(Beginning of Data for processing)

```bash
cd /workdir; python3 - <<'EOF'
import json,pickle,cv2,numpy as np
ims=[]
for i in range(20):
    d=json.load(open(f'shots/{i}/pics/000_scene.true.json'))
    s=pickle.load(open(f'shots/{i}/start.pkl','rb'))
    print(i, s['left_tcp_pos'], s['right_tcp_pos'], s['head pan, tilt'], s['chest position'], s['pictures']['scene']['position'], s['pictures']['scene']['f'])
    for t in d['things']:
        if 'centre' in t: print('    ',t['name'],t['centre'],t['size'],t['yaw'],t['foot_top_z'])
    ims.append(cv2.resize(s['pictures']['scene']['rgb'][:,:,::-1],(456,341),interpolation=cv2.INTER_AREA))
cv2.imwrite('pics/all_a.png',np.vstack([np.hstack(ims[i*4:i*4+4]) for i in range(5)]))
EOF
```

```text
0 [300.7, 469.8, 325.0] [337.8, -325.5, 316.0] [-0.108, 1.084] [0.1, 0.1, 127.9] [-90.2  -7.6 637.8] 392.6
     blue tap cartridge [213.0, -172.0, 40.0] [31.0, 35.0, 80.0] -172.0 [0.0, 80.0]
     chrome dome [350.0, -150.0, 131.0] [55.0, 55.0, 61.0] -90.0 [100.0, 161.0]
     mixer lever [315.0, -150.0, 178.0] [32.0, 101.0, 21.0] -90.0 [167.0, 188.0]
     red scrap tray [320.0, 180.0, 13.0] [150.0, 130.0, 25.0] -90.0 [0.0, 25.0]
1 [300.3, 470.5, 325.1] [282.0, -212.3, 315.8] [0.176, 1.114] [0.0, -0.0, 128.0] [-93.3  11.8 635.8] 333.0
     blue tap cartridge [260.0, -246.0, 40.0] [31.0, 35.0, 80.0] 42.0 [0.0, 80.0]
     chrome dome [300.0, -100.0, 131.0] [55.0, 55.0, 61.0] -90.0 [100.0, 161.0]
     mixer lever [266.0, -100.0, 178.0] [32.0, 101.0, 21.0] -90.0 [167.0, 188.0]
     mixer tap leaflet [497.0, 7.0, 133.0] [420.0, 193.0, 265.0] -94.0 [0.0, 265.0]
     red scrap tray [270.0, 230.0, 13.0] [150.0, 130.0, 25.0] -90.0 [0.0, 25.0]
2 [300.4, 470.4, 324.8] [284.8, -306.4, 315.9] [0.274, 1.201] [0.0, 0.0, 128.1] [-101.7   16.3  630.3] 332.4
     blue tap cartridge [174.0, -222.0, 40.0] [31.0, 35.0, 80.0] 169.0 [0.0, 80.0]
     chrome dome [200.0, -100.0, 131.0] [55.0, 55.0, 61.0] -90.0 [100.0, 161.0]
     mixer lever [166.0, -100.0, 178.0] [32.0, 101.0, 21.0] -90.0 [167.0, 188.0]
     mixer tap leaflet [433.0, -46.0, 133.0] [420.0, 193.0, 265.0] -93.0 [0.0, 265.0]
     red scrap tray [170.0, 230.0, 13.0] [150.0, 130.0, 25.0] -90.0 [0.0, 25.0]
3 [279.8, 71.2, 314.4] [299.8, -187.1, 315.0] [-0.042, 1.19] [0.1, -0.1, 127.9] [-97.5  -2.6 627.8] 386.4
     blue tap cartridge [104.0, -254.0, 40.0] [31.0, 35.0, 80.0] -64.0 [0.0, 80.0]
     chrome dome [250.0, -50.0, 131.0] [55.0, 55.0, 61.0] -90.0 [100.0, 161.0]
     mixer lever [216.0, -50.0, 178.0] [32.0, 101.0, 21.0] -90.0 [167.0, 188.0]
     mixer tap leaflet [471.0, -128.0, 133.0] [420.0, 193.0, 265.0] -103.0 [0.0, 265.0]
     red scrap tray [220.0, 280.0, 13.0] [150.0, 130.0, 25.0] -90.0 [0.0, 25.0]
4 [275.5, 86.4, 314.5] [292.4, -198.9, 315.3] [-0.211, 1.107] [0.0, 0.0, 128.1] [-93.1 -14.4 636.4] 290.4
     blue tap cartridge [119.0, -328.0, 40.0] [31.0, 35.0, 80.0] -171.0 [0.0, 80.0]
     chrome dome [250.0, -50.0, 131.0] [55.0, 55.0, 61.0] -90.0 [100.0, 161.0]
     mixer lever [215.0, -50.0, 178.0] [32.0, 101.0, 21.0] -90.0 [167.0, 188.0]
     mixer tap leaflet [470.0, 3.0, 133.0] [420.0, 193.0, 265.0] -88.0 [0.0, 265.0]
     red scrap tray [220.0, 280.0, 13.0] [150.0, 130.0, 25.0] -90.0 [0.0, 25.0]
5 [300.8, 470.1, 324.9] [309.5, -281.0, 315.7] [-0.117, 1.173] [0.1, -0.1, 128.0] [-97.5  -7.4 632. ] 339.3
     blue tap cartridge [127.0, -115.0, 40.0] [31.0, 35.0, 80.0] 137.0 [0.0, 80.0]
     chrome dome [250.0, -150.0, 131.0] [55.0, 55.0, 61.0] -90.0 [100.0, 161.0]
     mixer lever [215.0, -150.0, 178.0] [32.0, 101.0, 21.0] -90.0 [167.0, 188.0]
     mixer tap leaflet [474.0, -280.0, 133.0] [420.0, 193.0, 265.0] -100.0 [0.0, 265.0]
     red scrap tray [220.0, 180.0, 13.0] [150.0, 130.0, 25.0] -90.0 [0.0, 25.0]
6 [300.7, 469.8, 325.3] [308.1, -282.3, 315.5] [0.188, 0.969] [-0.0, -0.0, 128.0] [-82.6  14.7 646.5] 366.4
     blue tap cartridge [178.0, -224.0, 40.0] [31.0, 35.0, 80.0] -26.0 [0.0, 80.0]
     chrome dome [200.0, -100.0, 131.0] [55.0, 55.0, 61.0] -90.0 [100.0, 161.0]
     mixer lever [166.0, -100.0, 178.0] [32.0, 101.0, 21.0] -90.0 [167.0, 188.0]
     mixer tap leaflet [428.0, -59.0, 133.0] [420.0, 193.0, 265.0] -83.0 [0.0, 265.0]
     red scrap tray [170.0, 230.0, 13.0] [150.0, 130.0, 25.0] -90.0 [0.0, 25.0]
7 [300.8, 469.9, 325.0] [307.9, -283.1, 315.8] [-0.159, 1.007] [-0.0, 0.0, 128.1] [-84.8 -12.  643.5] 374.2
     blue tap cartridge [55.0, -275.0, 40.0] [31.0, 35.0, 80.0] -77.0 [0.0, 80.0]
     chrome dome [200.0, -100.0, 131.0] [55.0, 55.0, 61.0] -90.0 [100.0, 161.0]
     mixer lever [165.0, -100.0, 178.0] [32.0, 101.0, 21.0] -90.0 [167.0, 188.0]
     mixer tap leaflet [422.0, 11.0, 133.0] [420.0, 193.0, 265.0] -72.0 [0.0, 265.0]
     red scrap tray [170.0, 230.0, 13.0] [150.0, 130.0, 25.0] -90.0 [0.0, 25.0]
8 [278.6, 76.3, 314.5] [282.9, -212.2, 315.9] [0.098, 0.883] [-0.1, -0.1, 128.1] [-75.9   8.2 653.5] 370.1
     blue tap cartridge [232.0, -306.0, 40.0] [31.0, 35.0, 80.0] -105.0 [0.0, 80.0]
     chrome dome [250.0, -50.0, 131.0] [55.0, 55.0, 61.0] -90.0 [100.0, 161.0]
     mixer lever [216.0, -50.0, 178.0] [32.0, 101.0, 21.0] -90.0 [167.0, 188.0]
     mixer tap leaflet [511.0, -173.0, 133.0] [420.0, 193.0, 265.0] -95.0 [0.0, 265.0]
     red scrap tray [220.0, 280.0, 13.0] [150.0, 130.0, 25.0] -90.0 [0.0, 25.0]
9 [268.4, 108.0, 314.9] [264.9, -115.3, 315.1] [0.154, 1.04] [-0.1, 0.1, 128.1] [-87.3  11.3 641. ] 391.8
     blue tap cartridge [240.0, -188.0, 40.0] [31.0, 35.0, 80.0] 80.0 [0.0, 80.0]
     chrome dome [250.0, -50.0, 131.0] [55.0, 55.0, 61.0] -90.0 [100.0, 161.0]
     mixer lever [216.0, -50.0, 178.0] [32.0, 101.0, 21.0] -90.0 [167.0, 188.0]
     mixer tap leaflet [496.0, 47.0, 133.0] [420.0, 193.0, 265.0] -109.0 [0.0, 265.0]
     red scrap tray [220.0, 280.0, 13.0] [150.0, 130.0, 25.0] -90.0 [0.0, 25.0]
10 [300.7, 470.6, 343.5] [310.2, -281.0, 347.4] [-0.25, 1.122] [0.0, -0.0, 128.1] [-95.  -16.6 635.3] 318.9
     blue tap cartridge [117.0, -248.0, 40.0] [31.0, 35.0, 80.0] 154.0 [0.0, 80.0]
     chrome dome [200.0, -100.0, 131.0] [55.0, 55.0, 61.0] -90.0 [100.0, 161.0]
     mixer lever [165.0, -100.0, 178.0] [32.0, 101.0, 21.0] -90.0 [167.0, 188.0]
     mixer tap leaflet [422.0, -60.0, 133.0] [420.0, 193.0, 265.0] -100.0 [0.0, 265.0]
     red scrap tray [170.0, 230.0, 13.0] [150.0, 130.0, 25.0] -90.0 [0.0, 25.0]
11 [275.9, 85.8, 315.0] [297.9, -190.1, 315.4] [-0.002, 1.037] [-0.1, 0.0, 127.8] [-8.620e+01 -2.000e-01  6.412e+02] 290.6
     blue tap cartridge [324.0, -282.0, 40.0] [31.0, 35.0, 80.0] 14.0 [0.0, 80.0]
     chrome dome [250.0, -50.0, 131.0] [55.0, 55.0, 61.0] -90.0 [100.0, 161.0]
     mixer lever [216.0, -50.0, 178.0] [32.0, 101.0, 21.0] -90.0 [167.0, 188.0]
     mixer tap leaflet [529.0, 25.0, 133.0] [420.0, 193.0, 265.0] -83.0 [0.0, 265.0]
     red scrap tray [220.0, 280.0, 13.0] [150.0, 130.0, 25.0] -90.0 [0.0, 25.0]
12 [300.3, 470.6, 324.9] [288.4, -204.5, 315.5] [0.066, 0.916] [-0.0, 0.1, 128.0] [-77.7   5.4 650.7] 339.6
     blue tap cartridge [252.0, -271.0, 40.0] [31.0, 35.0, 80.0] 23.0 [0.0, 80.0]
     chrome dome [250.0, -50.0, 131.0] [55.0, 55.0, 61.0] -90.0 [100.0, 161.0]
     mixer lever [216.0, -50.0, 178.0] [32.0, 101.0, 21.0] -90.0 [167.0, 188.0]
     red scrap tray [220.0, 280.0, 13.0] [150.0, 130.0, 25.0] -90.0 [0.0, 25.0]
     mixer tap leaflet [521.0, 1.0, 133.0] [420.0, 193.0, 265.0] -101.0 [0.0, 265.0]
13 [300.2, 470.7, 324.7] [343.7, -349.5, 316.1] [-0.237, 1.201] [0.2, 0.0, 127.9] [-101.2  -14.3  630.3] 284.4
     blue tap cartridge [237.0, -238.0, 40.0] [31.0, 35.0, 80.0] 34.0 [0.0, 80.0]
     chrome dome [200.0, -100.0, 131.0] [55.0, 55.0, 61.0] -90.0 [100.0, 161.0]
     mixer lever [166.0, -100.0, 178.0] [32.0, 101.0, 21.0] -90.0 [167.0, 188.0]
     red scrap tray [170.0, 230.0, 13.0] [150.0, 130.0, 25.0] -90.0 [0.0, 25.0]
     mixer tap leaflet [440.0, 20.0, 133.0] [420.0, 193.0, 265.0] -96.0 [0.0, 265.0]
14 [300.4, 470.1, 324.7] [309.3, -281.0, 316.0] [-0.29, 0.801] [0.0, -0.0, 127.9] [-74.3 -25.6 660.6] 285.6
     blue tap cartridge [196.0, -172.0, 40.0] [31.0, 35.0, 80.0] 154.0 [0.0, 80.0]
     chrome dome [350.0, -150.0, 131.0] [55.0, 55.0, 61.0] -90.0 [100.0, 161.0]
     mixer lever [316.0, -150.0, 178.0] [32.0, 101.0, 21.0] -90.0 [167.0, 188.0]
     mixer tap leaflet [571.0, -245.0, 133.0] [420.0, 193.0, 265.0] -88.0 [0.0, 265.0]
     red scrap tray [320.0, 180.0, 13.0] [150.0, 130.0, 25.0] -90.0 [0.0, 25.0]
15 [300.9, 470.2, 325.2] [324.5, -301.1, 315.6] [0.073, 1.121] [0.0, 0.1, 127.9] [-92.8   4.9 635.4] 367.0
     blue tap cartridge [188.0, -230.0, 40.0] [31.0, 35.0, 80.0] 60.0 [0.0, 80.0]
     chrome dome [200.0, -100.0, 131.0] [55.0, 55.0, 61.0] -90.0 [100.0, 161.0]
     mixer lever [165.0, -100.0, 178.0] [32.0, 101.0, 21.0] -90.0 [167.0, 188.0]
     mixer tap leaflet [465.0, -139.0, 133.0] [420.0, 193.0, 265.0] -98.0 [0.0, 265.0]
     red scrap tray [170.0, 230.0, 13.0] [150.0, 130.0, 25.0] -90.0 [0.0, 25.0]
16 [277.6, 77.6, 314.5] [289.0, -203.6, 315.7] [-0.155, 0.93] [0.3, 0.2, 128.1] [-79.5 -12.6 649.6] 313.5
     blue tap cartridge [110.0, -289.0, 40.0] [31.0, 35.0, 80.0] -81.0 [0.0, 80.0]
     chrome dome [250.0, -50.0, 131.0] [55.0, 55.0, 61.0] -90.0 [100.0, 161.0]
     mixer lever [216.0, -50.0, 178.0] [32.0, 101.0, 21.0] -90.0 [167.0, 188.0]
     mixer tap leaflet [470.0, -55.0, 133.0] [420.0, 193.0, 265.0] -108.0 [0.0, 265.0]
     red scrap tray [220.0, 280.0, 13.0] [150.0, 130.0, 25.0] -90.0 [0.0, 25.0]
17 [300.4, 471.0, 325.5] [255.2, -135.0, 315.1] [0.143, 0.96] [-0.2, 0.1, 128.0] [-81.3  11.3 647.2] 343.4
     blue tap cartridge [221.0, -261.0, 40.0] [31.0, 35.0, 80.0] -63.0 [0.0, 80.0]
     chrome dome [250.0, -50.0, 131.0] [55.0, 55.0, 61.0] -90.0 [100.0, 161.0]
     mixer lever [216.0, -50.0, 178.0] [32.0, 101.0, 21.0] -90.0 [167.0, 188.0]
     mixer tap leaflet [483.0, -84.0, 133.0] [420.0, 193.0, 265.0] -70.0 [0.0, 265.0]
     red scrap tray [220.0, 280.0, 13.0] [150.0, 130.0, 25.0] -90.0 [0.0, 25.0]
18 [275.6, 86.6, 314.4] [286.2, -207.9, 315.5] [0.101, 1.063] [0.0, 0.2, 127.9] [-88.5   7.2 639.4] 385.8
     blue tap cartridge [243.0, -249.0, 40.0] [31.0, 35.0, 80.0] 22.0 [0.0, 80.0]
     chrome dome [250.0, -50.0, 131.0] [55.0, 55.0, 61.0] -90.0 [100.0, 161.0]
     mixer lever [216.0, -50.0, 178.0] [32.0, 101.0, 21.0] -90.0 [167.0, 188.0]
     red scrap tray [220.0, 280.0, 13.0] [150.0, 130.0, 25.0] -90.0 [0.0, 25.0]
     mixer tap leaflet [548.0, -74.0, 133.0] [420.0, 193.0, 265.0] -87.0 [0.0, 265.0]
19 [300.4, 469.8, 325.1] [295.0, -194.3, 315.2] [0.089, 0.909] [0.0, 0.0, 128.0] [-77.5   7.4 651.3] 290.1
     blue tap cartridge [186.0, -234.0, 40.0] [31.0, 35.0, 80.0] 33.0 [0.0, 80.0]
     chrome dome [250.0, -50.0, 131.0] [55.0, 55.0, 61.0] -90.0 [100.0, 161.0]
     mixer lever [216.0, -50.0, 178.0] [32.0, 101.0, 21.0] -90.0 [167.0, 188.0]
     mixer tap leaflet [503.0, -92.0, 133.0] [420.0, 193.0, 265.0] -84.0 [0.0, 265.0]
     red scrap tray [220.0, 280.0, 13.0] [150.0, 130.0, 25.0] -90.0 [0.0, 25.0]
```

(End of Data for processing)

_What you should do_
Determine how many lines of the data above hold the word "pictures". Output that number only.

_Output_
2